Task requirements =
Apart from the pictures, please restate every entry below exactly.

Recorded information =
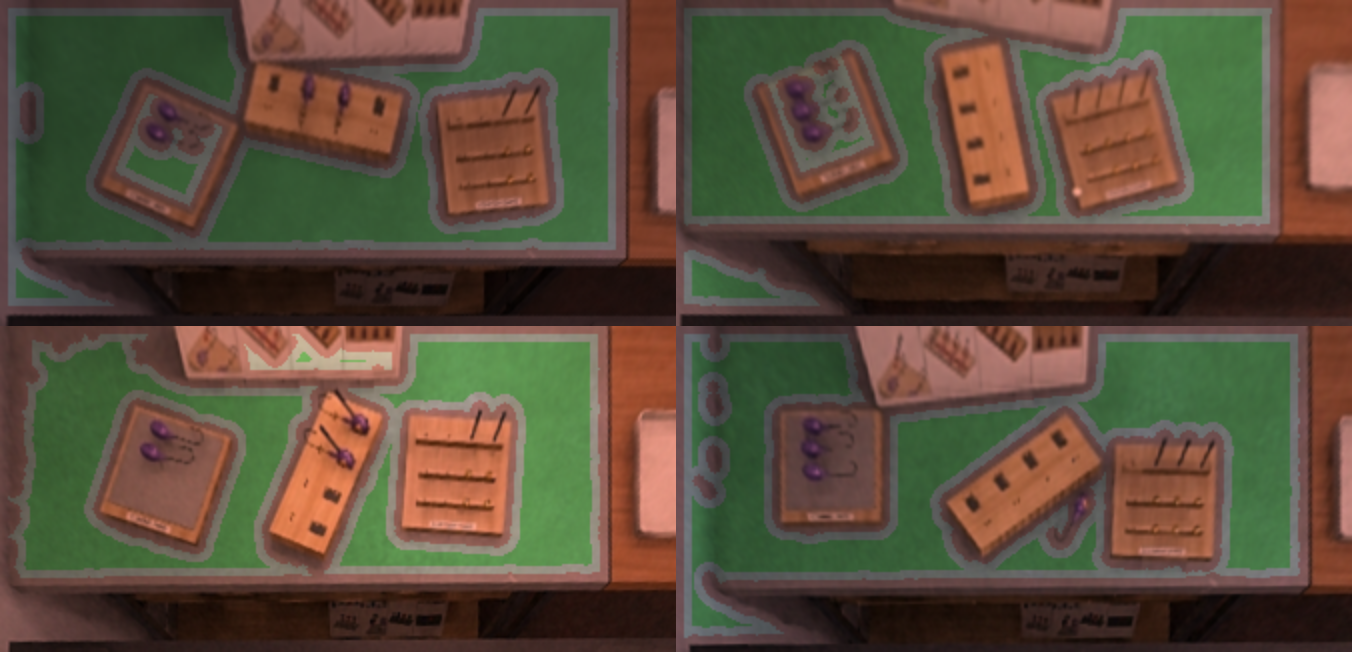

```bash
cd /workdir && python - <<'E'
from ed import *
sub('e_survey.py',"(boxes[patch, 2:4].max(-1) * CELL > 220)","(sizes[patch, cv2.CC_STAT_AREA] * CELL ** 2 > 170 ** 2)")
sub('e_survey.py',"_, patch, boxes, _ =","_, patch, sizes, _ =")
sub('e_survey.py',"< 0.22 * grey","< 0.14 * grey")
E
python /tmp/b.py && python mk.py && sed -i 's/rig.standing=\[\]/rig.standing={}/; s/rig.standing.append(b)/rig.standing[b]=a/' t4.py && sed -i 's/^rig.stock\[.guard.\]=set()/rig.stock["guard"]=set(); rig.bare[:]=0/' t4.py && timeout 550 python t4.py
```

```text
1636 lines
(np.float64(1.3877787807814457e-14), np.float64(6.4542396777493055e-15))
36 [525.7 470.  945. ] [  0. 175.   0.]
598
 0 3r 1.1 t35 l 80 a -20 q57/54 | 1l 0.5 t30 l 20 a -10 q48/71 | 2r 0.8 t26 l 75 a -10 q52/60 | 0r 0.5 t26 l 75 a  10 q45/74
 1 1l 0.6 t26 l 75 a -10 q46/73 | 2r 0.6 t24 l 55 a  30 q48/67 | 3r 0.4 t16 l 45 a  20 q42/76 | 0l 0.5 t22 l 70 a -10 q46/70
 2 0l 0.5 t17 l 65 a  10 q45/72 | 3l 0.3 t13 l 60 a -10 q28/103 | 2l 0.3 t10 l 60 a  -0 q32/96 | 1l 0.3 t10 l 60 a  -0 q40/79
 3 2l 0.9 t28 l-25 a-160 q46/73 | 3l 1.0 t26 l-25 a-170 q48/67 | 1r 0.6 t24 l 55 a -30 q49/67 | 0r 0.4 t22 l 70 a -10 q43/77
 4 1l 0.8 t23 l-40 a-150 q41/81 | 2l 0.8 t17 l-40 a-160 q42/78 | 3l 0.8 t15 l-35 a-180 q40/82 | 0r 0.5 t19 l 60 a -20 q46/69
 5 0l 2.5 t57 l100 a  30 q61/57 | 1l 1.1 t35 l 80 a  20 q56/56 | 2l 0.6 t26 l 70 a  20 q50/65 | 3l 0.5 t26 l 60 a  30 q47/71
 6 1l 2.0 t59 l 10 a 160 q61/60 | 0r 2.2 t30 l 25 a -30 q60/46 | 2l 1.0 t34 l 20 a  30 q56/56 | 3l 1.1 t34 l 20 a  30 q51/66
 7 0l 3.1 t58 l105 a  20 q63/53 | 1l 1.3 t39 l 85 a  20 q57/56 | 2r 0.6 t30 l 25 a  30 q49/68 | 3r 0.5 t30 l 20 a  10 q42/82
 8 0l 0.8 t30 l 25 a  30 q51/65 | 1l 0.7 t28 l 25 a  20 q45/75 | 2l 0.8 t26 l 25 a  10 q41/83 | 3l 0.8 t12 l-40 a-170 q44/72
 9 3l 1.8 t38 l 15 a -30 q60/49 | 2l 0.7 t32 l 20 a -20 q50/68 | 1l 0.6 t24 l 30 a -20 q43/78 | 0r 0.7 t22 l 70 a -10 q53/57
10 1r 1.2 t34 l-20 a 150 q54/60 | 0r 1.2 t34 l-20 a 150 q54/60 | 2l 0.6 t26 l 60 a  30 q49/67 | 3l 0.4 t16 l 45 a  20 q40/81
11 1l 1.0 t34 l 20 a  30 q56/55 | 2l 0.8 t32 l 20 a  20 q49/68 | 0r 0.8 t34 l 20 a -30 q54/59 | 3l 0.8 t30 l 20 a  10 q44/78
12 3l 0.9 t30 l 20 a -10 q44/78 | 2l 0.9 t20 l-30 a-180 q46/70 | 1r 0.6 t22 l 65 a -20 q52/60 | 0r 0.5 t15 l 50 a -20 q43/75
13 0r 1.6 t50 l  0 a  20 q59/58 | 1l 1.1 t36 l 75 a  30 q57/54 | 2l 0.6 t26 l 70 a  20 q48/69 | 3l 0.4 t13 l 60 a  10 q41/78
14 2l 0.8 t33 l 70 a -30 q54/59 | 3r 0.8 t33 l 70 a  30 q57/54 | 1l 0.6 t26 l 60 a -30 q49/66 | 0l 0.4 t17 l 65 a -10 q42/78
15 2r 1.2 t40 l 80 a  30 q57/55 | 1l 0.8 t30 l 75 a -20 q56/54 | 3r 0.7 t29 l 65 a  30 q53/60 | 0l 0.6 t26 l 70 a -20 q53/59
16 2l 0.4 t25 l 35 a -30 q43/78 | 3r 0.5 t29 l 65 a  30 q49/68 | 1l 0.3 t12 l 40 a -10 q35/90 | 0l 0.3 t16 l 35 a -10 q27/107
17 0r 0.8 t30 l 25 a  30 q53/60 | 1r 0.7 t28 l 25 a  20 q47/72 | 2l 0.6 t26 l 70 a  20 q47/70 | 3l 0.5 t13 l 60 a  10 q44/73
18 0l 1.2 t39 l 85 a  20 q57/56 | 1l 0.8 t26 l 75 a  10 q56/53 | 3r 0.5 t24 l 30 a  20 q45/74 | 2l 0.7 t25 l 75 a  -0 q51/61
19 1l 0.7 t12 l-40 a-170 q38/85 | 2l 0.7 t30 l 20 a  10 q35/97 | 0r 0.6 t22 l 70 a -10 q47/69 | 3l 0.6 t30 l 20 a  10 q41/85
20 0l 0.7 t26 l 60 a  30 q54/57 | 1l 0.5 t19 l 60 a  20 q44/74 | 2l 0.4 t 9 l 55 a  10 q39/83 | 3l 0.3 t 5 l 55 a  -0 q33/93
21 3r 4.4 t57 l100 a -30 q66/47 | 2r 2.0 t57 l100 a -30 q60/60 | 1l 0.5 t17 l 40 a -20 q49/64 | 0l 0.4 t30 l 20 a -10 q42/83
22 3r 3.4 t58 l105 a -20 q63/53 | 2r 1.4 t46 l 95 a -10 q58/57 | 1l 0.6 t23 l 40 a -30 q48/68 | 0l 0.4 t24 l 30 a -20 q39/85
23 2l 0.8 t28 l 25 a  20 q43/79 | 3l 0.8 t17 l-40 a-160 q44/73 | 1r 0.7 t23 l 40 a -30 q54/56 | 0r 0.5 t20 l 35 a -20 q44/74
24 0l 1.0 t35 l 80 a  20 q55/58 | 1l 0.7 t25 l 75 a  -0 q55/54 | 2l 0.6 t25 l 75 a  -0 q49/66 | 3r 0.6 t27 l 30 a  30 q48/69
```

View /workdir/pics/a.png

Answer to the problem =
```bash
cd /workdir && python - <<'E'
from ed import *
sub('e_survey.py',"(boxes[patch, 2:4].max(-1) * CELL > 220)","(sizes[patch, cv2.CC_STAT_AREA] * CELL ** 2 > 170 ** 2)")
sub('e_survey.py',"_, patch, boxes, _ =","_, patch, sizes, _ =")
sub('e_survey.py',"< 0.22 * grey","< 0.14 * grey")
E
python /tmp/b.py && python mk.py && sed -i 's/rig.standing=\[\]/rig.standing={}/; s/rig.standing.append(b)/rig.standing[b]=a/' t4.py && sed -i 's/^rig.stock\[.guard.\]=set()/rig.stock["guard"]=set(); rig.bare[:]=0/' t4.py && timeout 550 python t4.py
```

```text
1636 lines
(np.float64(1.3877787807814457e-14), np.float64(6.4542396777493055e-15))
36 [525.7 470.  945. ] [  0. 175.   0.]
598
 0 3r 1.1 t35 l 80 a -20 q57/54 | 1l 0.5 t30 l 20 a -10 q48/71 | 2r 0.8 t26 l 75 a -10 q52/60 | 0r 0.5 t26 l 75 a  10 q45/74
 1 1l 0.6 t26 l 75 a -10 q46/73 | 2r 0.6 t24 l 55 a  30 q48/67 | 3r 0.4 t16 l 45 a  20 q42/76 | 0l 0.5 t22 l 70 a -10 q46/70
 2 0l 0.5 t17 l 65 a  10 q45/72 | 3l 0.3 t13 l 60 a -10 q28/103 | 2l 0.3 t10 l 60 a  -0 q32/96 | 1l 0.3 t10 l 60 a  -0 q40/79
 3 2l 0.9 t28 l-25 a-160 q46/73 | 3l 1.0 t26 l-25 a-170 q48/67 | 1r 0.6 t24 l 55 a -30 q49/67 | 0r 0.4 t22 l 70 a -10 q43/77
 4 1l 0.8 t23 l-40 a-150 q41/81 | 2l 0.8 t17 l-40 a-160 q42/78 | 3l 0.8 t15 l-35 a-180 q40/82 | 0r 0.5 t19 l 60 a -20 q46/69
 5 0l 2.5 t57 l100 a  30 q61/57 | 1l 1.1 t35 l 80 a  20 q56/56 | 2l 0.6 t26 l 70 a  20 q50/65 | 3l 0.5 t26 l 60 a  30 q47/71
 6 1l 2.0 t59 l 10 a 160 q61/60 | 0r 2.2 t30 l 25 a -30 q60/46 | 2l 1.0 t34 l 20 a  30 q56/56 | 3l 1.1 t34 l 20 a  30 q51/66
 7 0l 3.1 t58 l105 a  20 q63/53 | 1l 1.3 t39 l 85 a  20 q57/56 | 2r 0.6 t30 l 25 a  30 q49/68 | 3r 0.5 t30 l 20 a  10 q42/82
 8 0l 0.8 t30 l 25 a  30 q51/65 | 1l 0.7 t28 l 25 a  20 q45/75 | 2l 0.8 t26 l 25 a  10 q41/83 | 3l 0.8 t12 l-40 a-170 q44/72
 9 3l 1.8 t38 l 15 a -30 q60/49 | 2l 0.7 t32 l 20 a -20 q50/68 | 1l 0.6 t24 l 30 a -20 q43/78 | 0r 0.7 t22 l 70 a -10 q53/57
10 1r 1.2 t34 l-20 a 150 q54/60 | 0r 1.2 t34 l-20 a 150 q54/60 | 2l 0.6 t26 l 60 a  30 q49/67 | 3l 0.4 t16 l 45 a  20 q40/81
11 1l 1.0 t34 l 20 a  30 q56/55 | 2l 0.8 t32 l 20 a  20 q49/68 | 0r 0.8 t34 l 20 a -30 q54/59 | 3l 0.8 t30 l 20 a  10 q44/78
12 3l 0.9 t30 l 20 a -10 q44/78 | 2l 0.9 t20 l-30 a-180 q46/70 | 1r 0.6 t22 l 65 a -20 q52/60 | 0r 0.5 t15 l 50 a -20 q43/75
13 0r 1.6 t50 l  0 a  20 q59/58 | 1l 1.1 t36 l 75 a  30 q57/54 | 2l 0.6 t26 l 70 a  20 q48/69 | 3l 0.4 t13 l 60 a  10 q41/78
14 2l 0.8 t33 l 70 a -30 q54/59 | 3r 0.8 t33 l 70 a  30 q57/54 | 1l 0.6 t26 l 60 a -30 q49/66 | 0l 0.4 t17 l 65 a -10 q42/78
15 2r 1.2 t40 l 80 a  30 q57/55 | 1l 0.8 t30 l 75 a -20 q56/54 | 3r 0.7 t29 l 65 a  30 q53/60 | 0l 0.6 t26 l 70 a -20 q53/59
16 2l 0.4 t25 l 35 a -30 q43/78 | 3r 0.5 t29 l 65 a  30 q49/68 | 1l 0.3 t12 l 40 a -10 q35/90 | 0l 0.3 t16 l 35 a -10 q27/107
17 0r 0.8 t30 l 25 a  30 q53/60 | 1r 0.7 t28 l 25 a  20 q47/72 | 2l 0.6 t26 l 70 a  20 q47/70 | 3l 0.5 t13 l 60 a  10 q44/73
18 0l 1.2 t39 l 85 a  20 q57/56 | 1l 0.8 t26 l 75 a  10 q56/53 | 3r 0.5 t24 l 30 a  20 q45/74 | 2l 0.7 t25 l 75 a  -0 q51/61
19 1l 0.7 t12 l-40 a-170 q38/85 | 2l 0.7 t30 l 20 a  10 q35/97 | 0r 0.6 t22 l 70 a -10 q47/69 | 3l 0.6 t30 l 20 a  10 q41/85
20 0l 0.7 t26 l 60 a  30 q54/57 | 1l 0.5 t19 l 60 a  20 q44/74 | 2l 0.4 t 9 l 55 a  10 q39/83 | 3l 0.3 t 5 l 55 a  -0 q33/93
21 3r 4.4 t57 l100 a -30 q66/47 | 2r 2.0 t57 l100 a -30 q60/60 | 1l 0.5 t17 l 40 a -20 q49/64 | 0l 0.4 t30 l 20 a -10 q42/83
22 3r 3.4 t58 l105 a -20 q63/53 | 2r 1.4 t46 l 95 a -10 q58/57 | 1l 0.6 t23 l 40 a -30 q48/68 | 0l 0.4 t24 l 30 a -20 q39/85
23 2l 0.8 t28 l 25 a  20 q43/79 | 3l 0.8 t17 l-40 a-160 q44/73 | 1r 0.7 t23 l 40 a -30 q54/56 | 0r 0.5 t20 l 35 a -20 q44/74
24 0l 1.0 t35 l 80 a  20 q55/58 | 1l 0.7 t25 l 75 a  -0 q55/54 | 2l 0.6 t25 l 75 a  -0 q49/66 | 3r 0.6 t27 l 30 a  30 q48/69
```

View /workdir/pics/a.png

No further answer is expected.